The projections also point to a significant deterioration in labor indicators in 2020. The unemployment rate is expected to reach around 11.5%, marking an increase of 3.4 percentage points versus 2019 (8.1%). Thus, the number of unemployed persons in the region would rise to 37.7 million. Furthermore, the elevated participation of Small and Medium-sized Enterprises (SMEs) in job creation (more than 50% of formal employment) increases the negative impact, since this sector has been harshly affected by the crisis, while gender inequality will accentuate with measures such as school closures, social isolation and greater numbers of people who are ailing, since the burden of unpaid work borne by women will increase.
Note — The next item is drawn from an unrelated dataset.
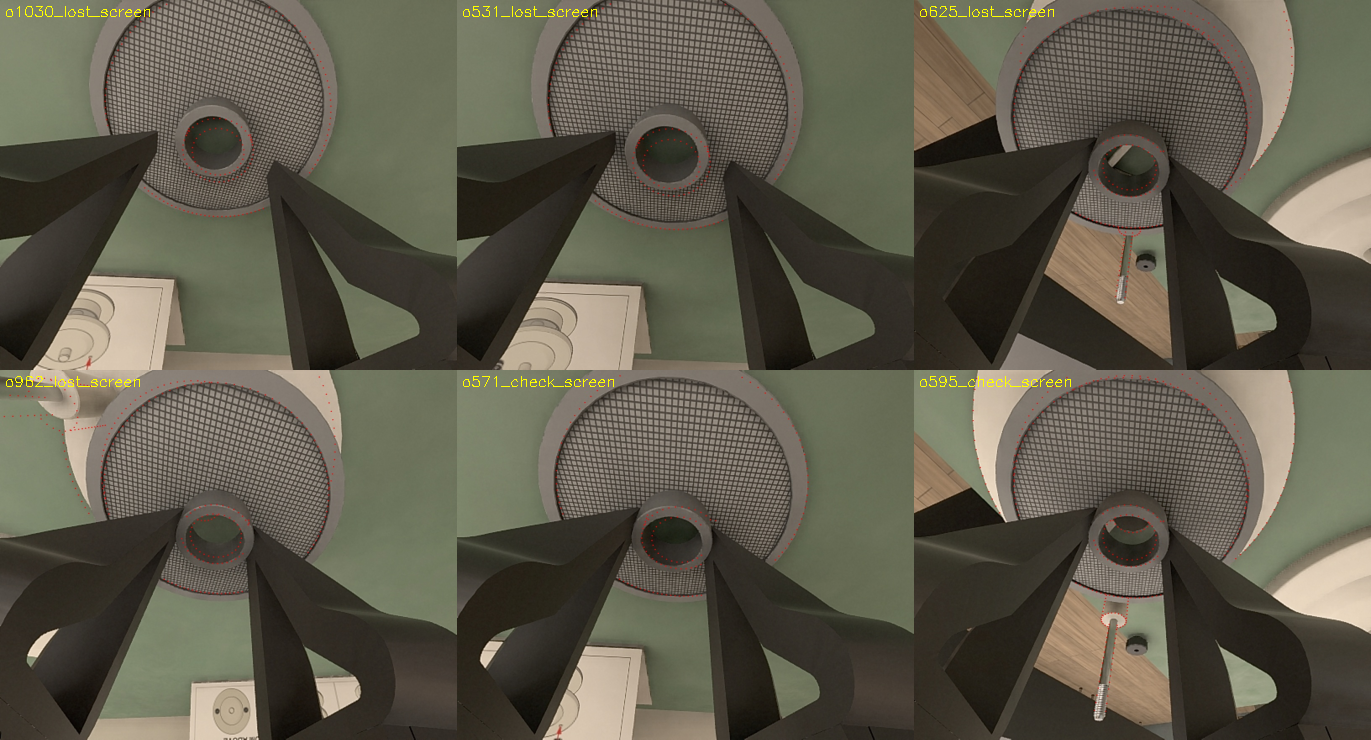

At the same time, the -5.3% drop in GDP and the rise in unemployment will have a direct negative effect on the income of households and on their possibilities for obtaining enough resources to meet basic needs. In that context, the poverty rate in the region is seen increasing by 4.4 percentage points in 2020, rising from 30.3% to 34.7%, which means that 29 million more people will find themselves in situations of poverty. Meanwhile, extreme poverty is seen rising by 2.5 percentage points, going from 11.0% to 13.5%, which represents an increase of 16 million people.
“The leaders of the G20 should be in favor of multilateral organizations making loans at favorable interest rates and alleviating the debt of countries that are highly indebted, deferring it or forgiving it. If that does not occur, the payments will be impossible and fiscal space will be compromised. Exceptional measures are required to confront an unprecedented crisis. There will be no progress without international cooperation and solidarity,” Alicia Bárcena underscored.
According to the report, this crisis in production will usher in changes that will outlast the health pandemic. Greater resilience in production networks will be needed, diversifying suppliers in terms of countries and companies, favoring locations that are closer to final consumption markets (nearshoring), and relocating strategic production-related and technological processes (reshoring). Companies are already adapting their internal operations to social distancing measures, accelerating the trend towards automation and digitalization, and an intensification of multilateralism’s fragility can be seen. ECLAC adds that while globalization will not be rolled back, there will be a more regionalized global economy centered around three poles: Europe, North America and East Asia.
“We must prepare for the post-COVID-19 world. We must think about the region’s future in the new economic geography given the elevated dependence on imported manufactured goods,” Bárcena indicated. “Industrial policies are needed that would allow the region to strengthen its production capacities and create new capacities in strategic sectors.”
“To have an impact in the new global economy, the region must move towards greater regional integration in terms of production, trade and technology. Our countries’ coordination on macroeconomic and production matters is crucial for negotiating the terms of the new normal, particularly with regard to an urgent aspect of the current crisis and in the medium term: the issue of financing for a new development pattern with equality and environmental sustainability,” ECLAC’s highest authority stated.